Emergent gravity and apparent dark matter in cosmological scenarios

In this paper they have focused on the explanation of the observed gravitational phenomena attributed to dark matter. By this we mean the excess in the gravitational force or the missing mass that is observed in spiral or elliptical galaxies and in galaxy clusters. Of course, dark matter plays a central role in many other aspects of the current cosmological paradigm, in particular in structure formation and the explanation of the acoustic peaks in the cosmic microwave background. In none of these scenarios is it required that dark matter is a particle: all that is needed is that its cosmological evolution and dynamics is consistent with a pressureless fluid. In their description they eventually end up with an estimate of the apparent dark matter density that in many respects behaves as required for structure formation and perhaps even for the explanation of the CMB spectrum.
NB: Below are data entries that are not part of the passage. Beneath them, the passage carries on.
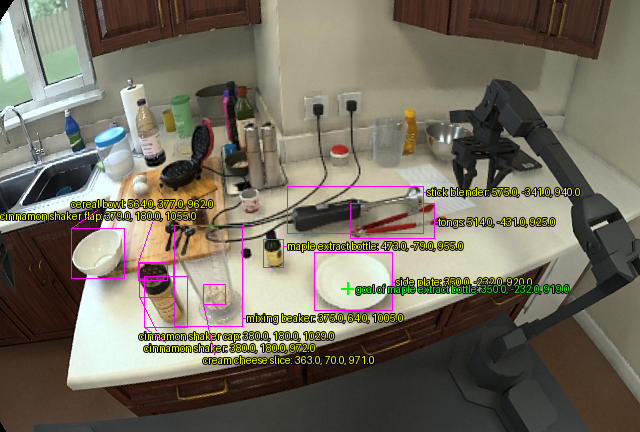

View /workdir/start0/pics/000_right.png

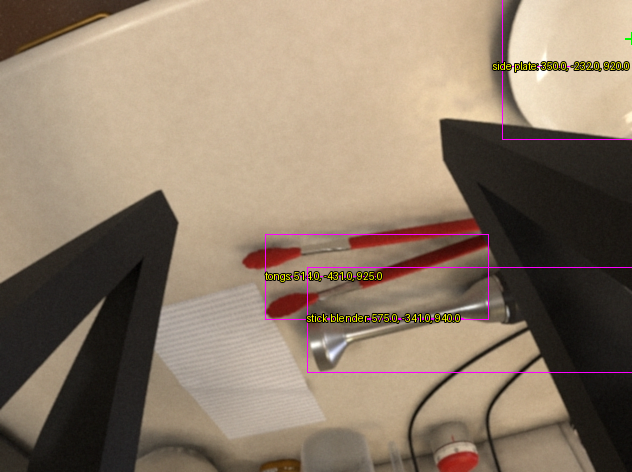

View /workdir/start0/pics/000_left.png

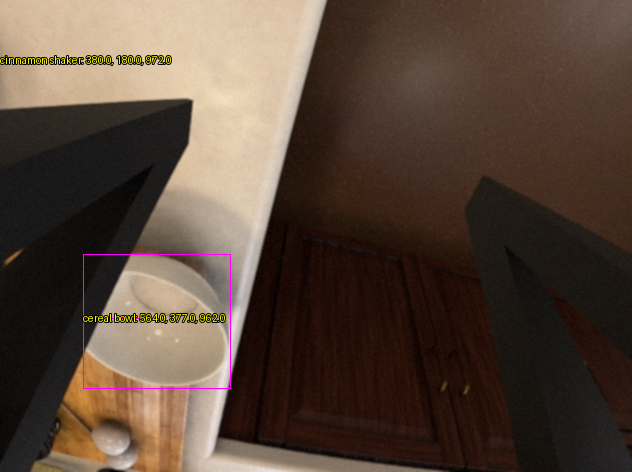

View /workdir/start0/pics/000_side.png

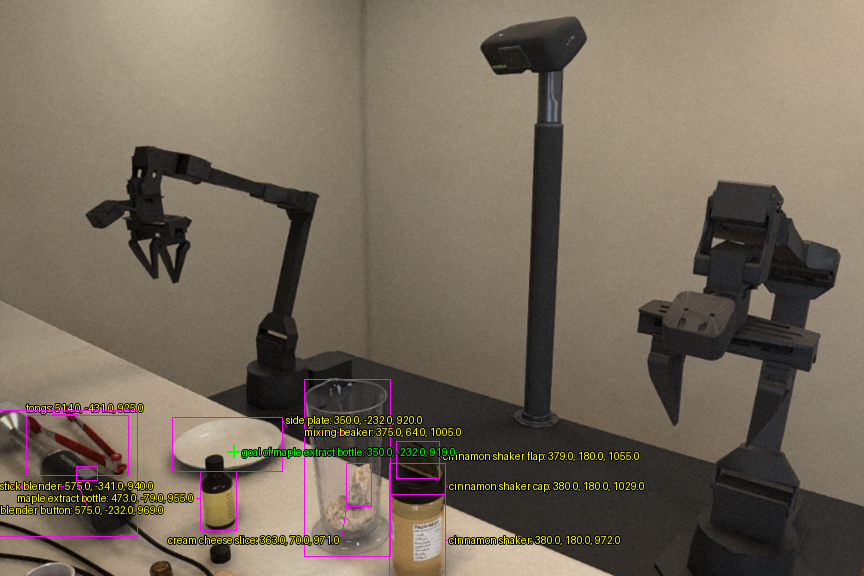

Namely, effectively the apparent dark matter that
comes out of our emergent gravity description also leads to a gravitational potential that attracts the baryonic matter as cold dark matter would do.

By changing the way we view gravity, namely as an emergent phenomenon in which the Einstein equations need be derived from the thermodynamics of quantum entanglement, one also has to change the way we view the evolution of the universe. In particular, one should be able to derive the cosmological evolution equations from emergent gravity. For this one needs to first properly understand the role of quantum entanglement and the evolution of the total entropy of our universe. So it is still an open question if and how the standard cosmological picture is incorporated in a theory of emergent gravity. How does one interpret the expansion of the universe from this perspective? Or does inflation still play a role in an emergent cosmological scenario? All these questions are beyond the scope of the present paper. So we will not make an attempt to answer all or even a part of these questions. This also means that before these questions are investigated it is too early to make a judgement on whether their emergent gravity description of dark matter will also be able to replace the current particle dark matter paradigm in early cosmological scenario

Recent theoretical progress indicates that spacetime and gravity emerge together from the entanglement structure of an underlying microscopic theory. These ideas are best understood in Anti-de Sitter space, where they rely on the area law for entanglement entropy. The extension to de Sitter space requires taking into account the entropy and temperature associated with the cosmological horizon. Using insights from string theory, black hole physics and quantum information theory we argue that the positive dark energy leads to a thermal volume law contribution to the entropy that overtakes the area law precisely at the cosmological horizon. Due to the competition between area and volume law entanglement the microscopic de Sitter states do not thermalise at sub-Hubble scales: they exhibit memory effects in the form of an entropy displacement caused by matter. The emergent laws of gravity contain an additional `dark’ gravitational force describing the `elastic’ response due to the entropy displacement. We derive an estimate of the strength of this extra force in terms of the baryonic mass, Newton’s constant and the Hubble acceleration scale a_0 =cH_0, and provide evidence for the fact that this additional `dark gravity~force’ explains the observed phenomena in galaxies and clusters currently attributed to dark matter.